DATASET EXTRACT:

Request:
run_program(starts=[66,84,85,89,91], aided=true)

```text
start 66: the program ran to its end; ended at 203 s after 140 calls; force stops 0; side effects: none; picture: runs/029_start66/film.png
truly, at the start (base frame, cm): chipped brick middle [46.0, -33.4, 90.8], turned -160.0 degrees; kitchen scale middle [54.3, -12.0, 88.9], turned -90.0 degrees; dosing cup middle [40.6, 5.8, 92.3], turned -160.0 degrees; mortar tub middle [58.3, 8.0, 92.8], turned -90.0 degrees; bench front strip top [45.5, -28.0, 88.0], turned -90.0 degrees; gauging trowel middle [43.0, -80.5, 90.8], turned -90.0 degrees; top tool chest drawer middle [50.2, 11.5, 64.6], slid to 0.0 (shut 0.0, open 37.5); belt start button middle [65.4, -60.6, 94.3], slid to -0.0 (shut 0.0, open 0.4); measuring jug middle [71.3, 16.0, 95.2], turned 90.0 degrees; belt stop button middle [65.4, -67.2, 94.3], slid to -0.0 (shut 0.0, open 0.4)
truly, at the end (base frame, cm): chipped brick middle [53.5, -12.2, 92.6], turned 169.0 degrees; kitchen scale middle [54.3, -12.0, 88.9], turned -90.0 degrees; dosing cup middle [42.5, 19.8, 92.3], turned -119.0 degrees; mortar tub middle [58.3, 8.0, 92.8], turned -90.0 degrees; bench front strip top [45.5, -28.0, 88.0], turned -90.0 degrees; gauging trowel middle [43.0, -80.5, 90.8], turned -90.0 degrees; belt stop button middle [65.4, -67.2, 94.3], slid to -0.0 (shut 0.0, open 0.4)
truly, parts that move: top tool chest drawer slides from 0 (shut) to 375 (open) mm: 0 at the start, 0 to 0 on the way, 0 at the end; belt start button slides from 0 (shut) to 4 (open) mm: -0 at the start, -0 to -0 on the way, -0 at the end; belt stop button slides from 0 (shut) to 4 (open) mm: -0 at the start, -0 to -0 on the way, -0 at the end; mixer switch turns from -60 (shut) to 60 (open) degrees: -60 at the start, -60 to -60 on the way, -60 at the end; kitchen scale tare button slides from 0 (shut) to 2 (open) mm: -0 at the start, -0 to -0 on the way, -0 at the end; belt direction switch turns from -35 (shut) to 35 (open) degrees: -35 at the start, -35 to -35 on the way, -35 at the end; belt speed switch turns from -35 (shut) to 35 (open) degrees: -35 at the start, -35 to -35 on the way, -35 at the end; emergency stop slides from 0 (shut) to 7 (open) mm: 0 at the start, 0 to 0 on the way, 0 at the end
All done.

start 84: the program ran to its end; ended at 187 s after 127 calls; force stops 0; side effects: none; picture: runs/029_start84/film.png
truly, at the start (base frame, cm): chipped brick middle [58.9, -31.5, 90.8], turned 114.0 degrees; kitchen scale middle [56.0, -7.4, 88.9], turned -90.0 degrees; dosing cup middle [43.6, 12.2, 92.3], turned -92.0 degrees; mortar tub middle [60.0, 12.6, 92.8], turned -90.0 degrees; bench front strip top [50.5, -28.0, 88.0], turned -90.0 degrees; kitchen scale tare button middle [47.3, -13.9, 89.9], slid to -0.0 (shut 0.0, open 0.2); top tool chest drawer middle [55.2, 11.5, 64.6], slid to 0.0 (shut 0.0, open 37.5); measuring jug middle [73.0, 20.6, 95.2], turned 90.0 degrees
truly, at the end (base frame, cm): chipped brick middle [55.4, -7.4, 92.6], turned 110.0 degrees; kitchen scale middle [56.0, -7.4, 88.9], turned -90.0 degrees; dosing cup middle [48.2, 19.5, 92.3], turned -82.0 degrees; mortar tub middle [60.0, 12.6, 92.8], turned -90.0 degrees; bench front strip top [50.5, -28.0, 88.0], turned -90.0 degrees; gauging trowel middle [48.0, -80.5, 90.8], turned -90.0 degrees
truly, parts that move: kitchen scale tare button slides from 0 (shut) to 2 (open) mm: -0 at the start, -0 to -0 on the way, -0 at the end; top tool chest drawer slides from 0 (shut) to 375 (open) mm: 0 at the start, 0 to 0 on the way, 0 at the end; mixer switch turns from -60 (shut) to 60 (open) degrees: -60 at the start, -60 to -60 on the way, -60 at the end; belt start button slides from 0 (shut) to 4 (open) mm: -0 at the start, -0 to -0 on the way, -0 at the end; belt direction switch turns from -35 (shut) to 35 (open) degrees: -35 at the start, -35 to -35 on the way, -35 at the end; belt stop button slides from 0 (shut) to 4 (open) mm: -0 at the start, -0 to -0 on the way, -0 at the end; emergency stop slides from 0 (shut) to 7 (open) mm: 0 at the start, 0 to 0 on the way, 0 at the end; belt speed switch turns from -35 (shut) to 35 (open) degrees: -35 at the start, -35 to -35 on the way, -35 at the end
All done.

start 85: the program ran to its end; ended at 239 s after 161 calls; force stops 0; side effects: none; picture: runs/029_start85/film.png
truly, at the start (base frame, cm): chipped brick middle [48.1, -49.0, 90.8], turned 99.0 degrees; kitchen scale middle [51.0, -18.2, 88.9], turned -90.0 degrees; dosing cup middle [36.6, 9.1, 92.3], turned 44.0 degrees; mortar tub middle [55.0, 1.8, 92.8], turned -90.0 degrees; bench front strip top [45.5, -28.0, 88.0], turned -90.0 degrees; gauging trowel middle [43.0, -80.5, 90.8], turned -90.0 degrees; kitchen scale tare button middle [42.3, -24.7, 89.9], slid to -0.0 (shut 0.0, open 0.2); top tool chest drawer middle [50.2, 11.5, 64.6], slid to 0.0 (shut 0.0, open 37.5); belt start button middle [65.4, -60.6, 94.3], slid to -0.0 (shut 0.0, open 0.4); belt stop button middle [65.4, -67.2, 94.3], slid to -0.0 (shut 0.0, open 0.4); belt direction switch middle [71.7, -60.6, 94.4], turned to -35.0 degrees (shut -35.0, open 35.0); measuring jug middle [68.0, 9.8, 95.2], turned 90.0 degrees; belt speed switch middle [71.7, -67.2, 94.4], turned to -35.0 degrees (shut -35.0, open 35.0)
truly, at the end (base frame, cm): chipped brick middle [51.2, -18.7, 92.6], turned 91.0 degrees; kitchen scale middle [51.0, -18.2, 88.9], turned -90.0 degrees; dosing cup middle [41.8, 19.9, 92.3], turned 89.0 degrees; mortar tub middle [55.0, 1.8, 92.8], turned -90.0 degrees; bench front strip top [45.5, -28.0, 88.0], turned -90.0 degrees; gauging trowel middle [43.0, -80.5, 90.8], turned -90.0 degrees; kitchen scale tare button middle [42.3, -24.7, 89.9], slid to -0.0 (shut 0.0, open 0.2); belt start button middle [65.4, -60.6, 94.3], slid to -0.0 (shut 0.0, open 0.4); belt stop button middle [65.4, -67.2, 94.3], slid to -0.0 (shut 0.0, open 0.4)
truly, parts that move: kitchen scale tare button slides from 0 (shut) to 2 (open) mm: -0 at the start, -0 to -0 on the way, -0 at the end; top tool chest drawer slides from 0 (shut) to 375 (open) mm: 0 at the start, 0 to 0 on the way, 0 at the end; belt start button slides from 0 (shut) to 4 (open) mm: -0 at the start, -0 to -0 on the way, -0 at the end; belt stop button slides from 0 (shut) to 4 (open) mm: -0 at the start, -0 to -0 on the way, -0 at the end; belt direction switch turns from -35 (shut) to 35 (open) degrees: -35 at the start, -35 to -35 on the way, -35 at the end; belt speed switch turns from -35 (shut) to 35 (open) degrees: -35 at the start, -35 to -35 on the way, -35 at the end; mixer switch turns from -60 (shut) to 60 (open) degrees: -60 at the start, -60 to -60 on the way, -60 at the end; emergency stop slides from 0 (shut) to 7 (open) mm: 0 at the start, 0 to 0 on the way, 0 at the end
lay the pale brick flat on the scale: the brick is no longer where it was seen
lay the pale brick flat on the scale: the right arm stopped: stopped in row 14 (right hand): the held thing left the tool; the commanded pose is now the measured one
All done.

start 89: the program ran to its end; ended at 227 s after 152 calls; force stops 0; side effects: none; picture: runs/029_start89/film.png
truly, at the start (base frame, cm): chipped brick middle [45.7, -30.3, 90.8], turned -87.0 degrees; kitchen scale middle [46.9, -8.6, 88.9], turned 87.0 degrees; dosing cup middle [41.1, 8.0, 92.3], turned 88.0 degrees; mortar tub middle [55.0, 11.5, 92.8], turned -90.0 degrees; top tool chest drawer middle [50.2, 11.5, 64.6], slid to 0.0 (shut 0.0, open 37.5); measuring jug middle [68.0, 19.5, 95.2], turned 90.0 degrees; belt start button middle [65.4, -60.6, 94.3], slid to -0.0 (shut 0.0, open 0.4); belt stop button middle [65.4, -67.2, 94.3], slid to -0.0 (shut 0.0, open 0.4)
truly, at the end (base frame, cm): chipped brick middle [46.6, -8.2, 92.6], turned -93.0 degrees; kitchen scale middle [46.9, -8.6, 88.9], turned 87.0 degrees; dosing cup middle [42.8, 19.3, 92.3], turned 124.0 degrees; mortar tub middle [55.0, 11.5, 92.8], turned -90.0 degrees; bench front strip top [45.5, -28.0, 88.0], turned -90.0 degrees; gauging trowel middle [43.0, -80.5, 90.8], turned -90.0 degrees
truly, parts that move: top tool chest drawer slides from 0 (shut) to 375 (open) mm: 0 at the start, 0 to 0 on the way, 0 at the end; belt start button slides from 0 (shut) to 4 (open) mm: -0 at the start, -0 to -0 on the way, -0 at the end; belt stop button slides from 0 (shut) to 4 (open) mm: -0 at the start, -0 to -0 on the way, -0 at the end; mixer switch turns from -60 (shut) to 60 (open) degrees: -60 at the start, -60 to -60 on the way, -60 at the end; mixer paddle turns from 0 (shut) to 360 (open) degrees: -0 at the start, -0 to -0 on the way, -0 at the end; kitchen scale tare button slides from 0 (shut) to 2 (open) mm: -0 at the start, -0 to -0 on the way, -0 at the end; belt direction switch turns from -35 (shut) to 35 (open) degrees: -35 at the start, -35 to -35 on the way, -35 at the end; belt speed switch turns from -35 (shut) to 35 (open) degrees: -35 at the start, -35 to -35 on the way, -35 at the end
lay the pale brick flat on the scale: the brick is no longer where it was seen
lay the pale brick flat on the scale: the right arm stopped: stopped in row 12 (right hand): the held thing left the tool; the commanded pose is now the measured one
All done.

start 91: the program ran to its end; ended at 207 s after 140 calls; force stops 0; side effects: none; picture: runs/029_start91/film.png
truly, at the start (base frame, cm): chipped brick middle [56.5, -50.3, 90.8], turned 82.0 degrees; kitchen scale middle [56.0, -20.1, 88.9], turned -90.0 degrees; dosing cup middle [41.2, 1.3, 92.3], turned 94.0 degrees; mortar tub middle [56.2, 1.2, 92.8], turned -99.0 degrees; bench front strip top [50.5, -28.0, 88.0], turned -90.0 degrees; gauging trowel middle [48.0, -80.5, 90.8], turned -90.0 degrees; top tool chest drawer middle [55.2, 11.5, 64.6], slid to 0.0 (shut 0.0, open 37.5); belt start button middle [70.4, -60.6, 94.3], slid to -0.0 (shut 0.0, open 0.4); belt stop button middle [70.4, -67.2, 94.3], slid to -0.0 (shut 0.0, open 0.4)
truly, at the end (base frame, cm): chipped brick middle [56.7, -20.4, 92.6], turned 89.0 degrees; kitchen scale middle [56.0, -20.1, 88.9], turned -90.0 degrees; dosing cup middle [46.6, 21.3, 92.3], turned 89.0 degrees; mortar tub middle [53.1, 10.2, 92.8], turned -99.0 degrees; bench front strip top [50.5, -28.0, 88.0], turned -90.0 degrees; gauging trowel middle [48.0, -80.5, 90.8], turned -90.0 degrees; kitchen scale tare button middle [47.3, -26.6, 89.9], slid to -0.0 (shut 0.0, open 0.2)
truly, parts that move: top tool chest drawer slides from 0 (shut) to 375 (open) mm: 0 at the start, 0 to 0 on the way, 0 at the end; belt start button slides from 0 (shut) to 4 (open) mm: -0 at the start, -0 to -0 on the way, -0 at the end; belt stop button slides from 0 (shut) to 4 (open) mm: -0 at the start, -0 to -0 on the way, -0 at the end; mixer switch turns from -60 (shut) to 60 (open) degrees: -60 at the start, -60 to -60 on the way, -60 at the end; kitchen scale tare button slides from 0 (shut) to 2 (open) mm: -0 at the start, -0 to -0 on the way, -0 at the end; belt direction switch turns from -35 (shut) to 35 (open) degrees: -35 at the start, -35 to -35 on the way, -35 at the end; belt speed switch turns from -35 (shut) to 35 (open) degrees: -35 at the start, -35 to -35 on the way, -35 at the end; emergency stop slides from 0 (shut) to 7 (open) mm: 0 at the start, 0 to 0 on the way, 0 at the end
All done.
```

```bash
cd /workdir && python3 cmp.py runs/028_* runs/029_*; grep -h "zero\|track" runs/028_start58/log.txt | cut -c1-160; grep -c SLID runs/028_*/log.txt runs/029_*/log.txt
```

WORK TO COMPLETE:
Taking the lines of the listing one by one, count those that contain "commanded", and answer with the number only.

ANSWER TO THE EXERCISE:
2